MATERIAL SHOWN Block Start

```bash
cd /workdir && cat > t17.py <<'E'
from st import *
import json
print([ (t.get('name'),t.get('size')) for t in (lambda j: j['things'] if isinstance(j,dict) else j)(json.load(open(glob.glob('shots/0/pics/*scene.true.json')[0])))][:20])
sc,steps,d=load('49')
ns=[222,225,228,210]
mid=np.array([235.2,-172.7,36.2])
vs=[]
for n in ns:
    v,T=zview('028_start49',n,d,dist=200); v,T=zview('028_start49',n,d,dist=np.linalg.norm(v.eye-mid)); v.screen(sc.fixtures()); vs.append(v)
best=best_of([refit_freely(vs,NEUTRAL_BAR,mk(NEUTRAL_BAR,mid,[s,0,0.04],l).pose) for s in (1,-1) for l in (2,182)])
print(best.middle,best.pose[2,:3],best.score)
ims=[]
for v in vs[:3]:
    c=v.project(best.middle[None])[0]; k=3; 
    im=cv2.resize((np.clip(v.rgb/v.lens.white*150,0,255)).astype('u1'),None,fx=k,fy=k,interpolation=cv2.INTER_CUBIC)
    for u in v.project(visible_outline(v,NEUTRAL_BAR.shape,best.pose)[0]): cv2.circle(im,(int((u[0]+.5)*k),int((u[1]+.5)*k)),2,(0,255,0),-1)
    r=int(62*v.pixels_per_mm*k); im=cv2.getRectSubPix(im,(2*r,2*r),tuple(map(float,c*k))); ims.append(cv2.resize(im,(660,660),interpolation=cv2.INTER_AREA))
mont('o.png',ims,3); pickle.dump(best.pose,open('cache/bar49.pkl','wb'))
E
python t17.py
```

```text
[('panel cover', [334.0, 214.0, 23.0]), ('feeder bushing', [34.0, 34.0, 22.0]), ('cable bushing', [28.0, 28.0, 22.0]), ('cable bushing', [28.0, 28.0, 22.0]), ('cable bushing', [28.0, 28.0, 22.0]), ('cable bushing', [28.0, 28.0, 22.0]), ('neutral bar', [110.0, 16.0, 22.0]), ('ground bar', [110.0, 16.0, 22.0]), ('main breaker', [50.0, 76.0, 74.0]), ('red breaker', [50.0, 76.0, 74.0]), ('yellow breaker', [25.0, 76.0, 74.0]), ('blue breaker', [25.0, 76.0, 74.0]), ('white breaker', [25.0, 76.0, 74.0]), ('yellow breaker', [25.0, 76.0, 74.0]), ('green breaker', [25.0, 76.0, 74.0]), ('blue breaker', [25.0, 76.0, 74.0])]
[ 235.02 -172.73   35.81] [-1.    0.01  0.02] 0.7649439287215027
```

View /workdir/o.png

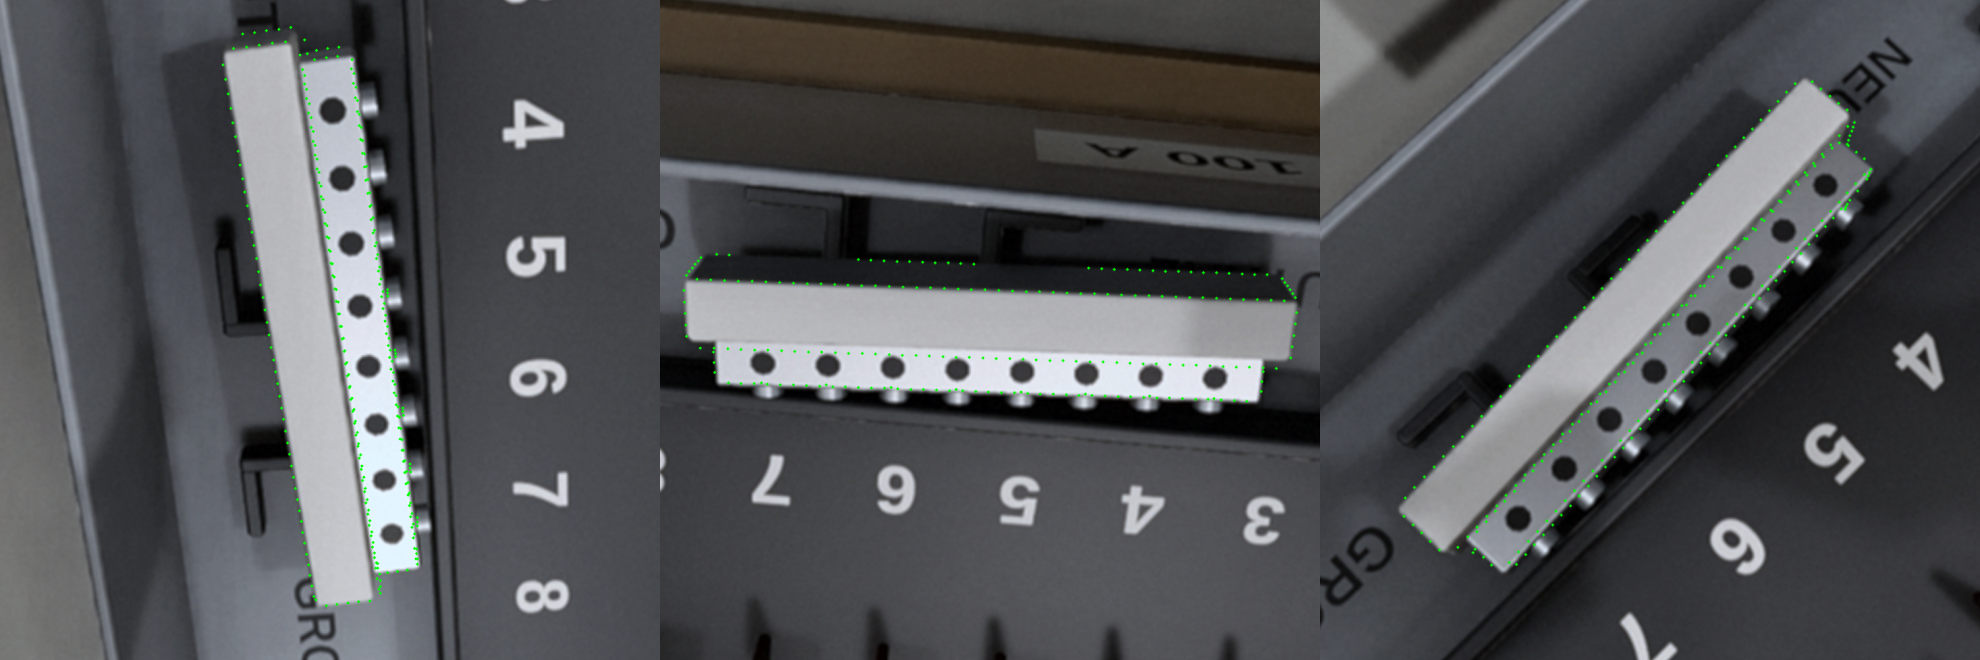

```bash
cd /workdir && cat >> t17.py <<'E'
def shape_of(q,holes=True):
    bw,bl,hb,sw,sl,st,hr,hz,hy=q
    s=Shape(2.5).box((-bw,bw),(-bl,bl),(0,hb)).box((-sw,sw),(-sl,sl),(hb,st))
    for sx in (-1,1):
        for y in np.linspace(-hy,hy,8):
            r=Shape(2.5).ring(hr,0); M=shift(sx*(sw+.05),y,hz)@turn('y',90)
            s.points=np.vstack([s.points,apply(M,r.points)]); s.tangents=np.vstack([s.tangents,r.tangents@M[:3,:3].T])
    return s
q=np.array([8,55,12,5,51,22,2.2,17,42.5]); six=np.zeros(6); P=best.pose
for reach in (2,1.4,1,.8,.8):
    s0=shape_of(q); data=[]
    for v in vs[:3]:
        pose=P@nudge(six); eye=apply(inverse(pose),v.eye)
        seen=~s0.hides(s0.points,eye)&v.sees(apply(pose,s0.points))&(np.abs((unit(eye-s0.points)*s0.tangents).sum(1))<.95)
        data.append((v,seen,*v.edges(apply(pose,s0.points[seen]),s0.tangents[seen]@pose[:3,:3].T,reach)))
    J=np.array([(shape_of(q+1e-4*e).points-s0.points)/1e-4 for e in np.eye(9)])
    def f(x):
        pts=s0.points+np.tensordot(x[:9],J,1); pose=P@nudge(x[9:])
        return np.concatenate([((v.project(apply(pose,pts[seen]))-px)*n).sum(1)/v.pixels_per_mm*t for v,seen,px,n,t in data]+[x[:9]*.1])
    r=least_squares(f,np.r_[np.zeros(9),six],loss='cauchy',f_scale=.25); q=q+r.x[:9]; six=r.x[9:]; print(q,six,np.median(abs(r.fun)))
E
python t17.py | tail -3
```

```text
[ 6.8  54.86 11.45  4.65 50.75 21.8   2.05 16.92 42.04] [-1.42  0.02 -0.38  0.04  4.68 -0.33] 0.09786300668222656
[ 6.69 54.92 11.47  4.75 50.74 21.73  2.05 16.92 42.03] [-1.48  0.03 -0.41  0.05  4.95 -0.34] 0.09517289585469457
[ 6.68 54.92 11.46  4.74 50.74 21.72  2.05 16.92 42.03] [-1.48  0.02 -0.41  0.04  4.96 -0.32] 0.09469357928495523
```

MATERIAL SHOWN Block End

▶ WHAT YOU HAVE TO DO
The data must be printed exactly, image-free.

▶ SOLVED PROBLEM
```bash
cd /workdir && cat > t17.py <<'E'
from st import *
import json
print([ (t.get('name'),t.get('size')) for t in (lambda j: j['things'] if isinstance(j,dict) else j)(json.load(open(glob.glob('shots/0/pics/*scene.true.json')[0])))][:20])
sc,steps,d=load('49')
ns=[222,225,228,210]
mid=np.array([235.2,-172.7,36.2])
vs=[]
for n in ns:
    v,T=zview('028_start49',n,d,dist=200); v,T=zview('028_start49',n,d,dist=np.linalg.norm(v.eye-mid)); v.screen(sc.fixtures()); vs.append(v)
best=best_of([refit_freely(vs,NEUTRAL_BAR,mk(NEUTRAL_BAR,mid,[s,0,0.04],l).pose) for s in (1,-1) for l in (2,182)])
print(best.middle,best.pose[2,:3],best.score)
ims=[]
for v in vs[:3]:
    c=v.project(best.middle[None])[0]; k=3; 
    im=cv2.resize((np.clip(v.rgb/v.lens.white*150,0,255)).astype('u1'),None,fx=k,fy=k,interpolation=cv2.INTER_CUBIC)
    for u in v.project(visible_outline(v,NEUTRAL_BAR.shape,best.pose)[0]): cv2.circle(im,(int((u[0]+.5)*k),int((u[1]+.5)*k)),2,(0,255,0),-1)
    r=int(62*v.pixels_per_mm*k); im=cv2.getRectSubPix(im,(2*r,2*r),tuple(map(float,c*k))); ims.append(cv2.resize(im,(660,660),interpolation=cv2.INTER_AREA))
mont('o.png',ims,3); pickle.dump(best.pose,open('cache/bar49.pkl','wb'))
E
python t17.py
```

```text
[('panel cover', [334.0, 214.0, 23.0]), ('feeder bushing', [34.0, 34.0, 22.0]), ('cable bushing', [28.0, 28.0, 22.0]), ('cable bushing', [28.0, 28.0, 22.0]), ('cable bushing', [28.0, 28.0, 22.0]), ('cable bushing', [28.0, 28.0, 22.0]), ('neutral bar', [110.0, 16.0, 22.0]), ('ground bar', [110.0, 16.0, 22.0]), ('main breaker', [50.0, 76.0, 74.0]), ('red breaker', [50.0, 76.0, 74.0]), ('yellow breaker', [25.0, 76.0, 74.0]), ('blue breaker', [25.0, 76.0, 74.0]), ('white breaker', [25.0, 76.0, 74.0]), ('yellow breaker', [25.0, 76.0, 74.0]), ('green breaker', [25.0, 76.0, 74.0]), ('blue breaker', [25.0, 76.0, 74.0])]
[ 235.02 -172.73   35.81] [-1.    0.01  0.02] 0.7649439287215027
```

View /workdir/o.png


```bash
cd /workdir && cat >> t17.py <<'E'
def shape_of(q,holes=True):
    bw,bl,hb,sw,sl,st,hr,hz,hy=q
    s=Shape(2.5).box((-bw,bw),(-bl,bl),(0,hb)).box((-sw,sw),(-sl,sl),(hb,st))
    for sx in (-1,1):
        for y in np.linspace(-hy,hy,8):
            r=Shape(2.5).ring(hr,0); M=shift(sx*(sw+.05),y,hz)@turn('y',90)
            s.points=np.vstack([s.points,apply(M,r.points)]); s.tangents=np.vstack([s.tangents,r.tangents@M[:3,:3].T])
    return s
q=np.array([8,55,12,5,51,22,2.2,17,42.5]); six=np.zeros(6); P=best.pose
for reach in (2,1.4,1,.8,.8):
    s0=shape_of(q); data=[]
    for v in vs[:3]:
        pose=P@nudge(six); eye=apply(inverse(pose),v.eye)
        seen=~s0.hides(s0.points,eye)&v.sees(apply(pose,s0.points))&(np.abs((unit(eye-s0.points)*s0.tangents).sum(1))<.95)
        data.append((v,seen,*v.edges(apply(pose,s0.points[seen]),s0.tangents[seen]@pose[:3,:3].T,reach)))
    J=np.array([(shape_of(q+1e-4*e).points-s0.points)/1e-4 for e in np.eye(9)])
    def f(x):
        pts=s0.points+np.tensordot(x[:9],J,1); pose=P@nudge(x[9:])
        return np.concatenate([((v.project(apply(pose,pts[seen]))-px)*n).sum(1)/v.pixels_per_mm*t for v,seen,px,n,t in data]+[x[:9]*.1])
    r=least_squares(f,np.r_[np.zeros(9),six],loss='cauchy',f_scale=.25); q=q+r.x[:9]; six=r.x[9:]; print(q,six,np.median(abs(r.fun)))
E
python t17.py | tail -3
```

```text
[ 6.8  54.86 11.45  4.65 50.75 21.8   2.05 16.92 42.04] [-1.42  0.02 -0.38  0.04  4.68 -0.33] 0.09786300668222656
[ 6.69 54.92 11.47  4.75 50.74 21.73  2.05 16.92 42.03] [-1.48  0.03 -0.41  0.05  4.95 -0.34] 0.09517289585469457
[ 6.68 54.92 11.46  4.74 50.74 21.72  2.05 16.92 42.03] [-1.48  0.02 -0.41  0.04  4.96 -0.32] 0.09469357928495523
```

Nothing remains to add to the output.